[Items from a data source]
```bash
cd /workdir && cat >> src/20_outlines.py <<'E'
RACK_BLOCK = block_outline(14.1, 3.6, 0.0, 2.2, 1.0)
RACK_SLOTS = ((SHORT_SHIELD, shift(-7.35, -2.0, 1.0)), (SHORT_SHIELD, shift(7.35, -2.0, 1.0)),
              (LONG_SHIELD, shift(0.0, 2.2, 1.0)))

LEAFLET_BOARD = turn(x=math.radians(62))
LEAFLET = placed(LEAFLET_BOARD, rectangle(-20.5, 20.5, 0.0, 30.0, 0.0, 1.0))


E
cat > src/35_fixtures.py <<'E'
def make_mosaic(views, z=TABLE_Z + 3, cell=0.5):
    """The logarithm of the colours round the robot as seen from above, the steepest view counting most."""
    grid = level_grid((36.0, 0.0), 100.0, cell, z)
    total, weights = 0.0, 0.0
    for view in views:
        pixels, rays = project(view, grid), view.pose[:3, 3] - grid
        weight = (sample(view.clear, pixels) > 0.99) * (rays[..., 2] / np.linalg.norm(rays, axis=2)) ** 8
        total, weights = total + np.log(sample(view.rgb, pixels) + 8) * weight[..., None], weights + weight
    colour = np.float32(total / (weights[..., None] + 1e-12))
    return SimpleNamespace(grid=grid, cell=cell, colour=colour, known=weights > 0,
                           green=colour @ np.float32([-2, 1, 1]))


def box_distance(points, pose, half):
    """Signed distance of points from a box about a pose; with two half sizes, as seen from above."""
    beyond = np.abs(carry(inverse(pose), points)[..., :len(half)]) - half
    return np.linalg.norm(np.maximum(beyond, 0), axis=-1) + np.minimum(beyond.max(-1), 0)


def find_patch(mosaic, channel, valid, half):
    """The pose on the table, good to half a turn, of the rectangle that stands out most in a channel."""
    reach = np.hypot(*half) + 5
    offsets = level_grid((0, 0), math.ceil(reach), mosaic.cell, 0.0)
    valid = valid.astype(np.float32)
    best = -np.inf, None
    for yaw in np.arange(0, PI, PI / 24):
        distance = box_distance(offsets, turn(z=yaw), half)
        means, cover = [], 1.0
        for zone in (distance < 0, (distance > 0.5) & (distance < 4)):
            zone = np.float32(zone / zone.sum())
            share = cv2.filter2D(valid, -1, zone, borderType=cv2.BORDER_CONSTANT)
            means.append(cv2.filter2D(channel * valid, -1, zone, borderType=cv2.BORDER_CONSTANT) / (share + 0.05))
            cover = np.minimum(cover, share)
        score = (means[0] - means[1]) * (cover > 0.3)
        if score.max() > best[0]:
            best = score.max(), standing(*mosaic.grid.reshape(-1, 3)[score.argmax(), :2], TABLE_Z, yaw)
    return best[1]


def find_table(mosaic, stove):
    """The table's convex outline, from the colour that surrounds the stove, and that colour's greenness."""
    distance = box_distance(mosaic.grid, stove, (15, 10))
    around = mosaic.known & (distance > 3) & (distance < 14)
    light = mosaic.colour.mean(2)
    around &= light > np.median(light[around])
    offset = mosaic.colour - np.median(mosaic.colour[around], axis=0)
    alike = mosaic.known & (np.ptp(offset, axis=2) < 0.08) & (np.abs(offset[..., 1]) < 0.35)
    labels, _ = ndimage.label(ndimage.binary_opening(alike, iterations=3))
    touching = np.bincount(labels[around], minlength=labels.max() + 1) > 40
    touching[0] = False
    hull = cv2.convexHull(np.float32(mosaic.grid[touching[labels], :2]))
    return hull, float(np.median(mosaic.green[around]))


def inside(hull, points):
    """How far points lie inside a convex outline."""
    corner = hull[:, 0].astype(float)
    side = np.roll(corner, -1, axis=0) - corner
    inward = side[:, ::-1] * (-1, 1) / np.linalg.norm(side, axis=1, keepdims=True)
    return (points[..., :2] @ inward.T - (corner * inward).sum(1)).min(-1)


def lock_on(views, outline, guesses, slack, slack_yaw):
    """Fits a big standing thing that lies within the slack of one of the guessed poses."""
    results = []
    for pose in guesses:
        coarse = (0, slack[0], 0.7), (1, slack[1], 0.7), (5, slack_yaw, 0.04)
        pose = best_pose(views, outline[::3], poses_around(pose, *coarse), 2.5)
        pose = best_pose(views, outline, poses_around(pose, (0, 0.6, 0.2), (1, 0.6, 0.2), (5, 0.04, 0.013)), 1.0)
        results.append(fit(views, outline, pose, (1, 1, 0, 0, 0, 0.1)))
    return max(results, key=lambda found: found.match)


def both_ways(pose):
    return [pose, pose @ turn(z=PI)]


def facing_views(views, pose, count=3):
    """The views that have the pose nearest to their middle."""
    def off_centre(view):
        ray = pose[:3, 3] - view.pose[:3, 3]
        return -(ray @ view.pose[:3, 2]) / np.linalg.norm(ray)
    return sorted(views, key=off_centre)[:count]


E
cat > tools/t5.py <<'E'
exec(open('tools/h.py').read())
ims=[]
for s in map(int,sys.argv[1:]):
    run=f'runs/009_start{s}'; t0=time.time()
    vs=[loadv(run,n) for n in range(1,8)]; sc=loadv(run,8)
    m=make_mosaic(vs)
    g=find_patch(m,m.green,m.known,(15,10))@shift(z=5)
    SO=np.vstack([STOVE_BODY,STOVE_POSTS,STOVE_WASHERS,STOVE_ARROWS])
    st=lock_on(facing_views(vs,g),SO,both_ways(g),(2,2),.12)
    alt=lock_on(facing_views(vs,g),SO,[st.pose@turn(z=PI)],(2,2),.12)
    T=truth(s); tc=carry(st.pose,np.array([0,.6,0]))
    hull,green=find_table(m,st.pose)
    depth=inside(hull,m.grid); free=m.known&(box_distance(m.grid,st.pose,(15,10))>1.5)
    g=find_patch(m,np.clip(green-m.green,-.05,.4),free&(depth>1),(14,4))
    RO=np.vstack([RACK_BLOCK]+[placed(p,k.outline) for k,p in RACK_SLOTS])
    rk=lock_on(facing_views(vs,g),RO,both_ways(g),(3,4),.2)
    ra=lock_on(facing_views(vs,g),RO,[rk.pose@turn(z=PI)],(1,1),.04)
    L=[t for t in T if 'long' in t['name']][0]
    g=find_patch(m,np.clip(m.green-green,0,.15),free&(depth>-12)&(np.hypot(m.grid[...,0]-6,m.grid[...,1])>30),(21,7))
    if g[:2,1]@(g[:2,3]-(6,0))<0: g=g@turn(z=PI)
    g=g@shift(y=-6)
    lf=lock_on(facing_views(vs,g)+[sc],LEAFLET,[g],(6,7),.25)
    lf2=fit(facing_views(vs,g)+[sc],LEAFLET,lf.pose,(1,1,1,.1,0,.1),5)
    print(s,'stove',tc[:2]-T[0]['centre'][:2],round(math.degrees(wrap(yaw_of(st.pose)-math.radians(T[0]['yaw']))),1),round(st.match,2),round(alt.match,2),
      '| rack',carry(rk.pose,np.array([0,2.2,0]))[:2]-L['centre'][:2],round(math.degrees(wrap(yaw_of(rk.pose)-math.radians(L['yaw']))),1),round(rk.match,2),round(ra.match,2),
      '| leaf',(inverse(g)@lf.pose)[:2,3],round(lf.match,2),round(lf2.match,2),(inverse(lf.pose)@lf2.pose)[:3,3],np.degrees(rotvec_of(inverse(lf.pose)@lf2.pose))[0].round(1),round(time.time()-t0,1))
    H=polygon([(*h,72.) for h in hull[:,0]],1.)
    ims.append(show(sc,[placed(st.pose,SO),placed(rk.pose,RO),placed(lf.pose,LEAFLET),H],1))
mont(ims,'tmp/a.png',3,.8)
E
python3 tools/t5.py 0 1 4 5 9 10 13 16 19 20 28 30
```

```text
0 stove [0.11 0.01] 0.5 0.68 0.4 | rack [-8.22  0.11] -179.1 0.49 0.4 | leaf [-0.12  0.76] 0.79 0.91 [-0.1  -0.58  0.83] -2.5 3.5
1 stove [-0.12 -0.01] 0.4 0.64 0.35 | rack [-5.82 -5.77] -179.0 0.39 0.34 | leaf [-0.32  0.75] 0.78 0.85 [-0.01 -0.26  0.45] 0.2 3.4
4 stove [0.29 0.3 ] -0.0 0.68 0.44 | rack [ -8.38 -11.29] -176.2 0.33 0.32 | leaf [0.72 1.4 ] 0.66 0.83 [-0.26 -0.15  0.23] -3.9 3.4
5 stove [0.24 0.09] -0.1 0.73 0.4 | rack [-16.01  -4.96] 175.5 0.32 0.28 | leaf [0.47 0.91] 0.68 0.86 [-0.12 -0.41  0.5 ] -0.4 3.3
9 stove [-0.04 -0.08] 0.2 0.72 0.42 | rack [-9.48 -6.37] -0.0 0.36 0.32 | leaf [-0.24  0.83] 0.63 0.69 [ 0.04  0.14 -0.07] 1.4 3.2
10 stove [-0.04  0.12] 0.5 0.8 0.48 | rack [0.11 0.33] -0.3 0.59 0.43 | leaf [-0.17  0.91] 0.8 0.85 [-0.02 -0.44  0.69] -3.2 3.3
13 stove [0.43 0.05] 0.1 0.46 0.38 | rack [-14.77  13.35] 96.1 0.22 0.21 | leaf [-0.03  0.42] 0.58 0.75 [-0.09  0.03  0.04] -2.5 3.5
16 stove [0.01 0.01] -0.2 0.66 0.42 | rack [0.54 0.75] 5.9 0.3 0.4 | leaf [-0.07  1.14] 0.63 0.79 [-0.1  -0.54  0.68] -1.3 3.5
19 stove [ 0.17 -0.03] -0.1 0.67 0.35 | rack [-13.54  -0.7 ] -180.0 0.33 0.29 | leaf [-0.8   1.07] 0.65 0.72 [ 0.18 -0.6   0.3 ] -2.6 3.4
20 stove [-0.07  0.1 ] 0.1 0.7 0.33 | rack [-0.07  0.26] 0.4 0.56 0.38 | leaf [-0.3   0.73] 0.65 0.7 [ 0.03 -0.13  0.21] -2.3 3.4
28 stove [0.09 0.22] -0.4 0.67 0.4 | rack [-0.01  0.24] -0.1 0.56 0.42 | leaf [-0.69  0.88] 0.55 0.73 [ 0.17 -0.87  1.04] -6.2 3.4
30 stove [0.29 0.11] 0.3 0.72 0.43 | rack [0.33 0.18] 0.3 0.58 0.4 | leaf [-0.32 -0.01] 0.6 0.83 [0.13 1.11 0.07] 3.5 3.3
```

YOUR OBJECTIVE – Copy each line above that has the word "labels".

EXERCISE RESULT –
    labels, _ = ndimage.label(ndimage.binary_opening(alike, iterations=3))
    touching = np.bincount(labels[around], minlength=labels.max() + 1) > 40
    hull = cv2.convexHull(np.float32(mosaic.grid[touching[labels], :2]))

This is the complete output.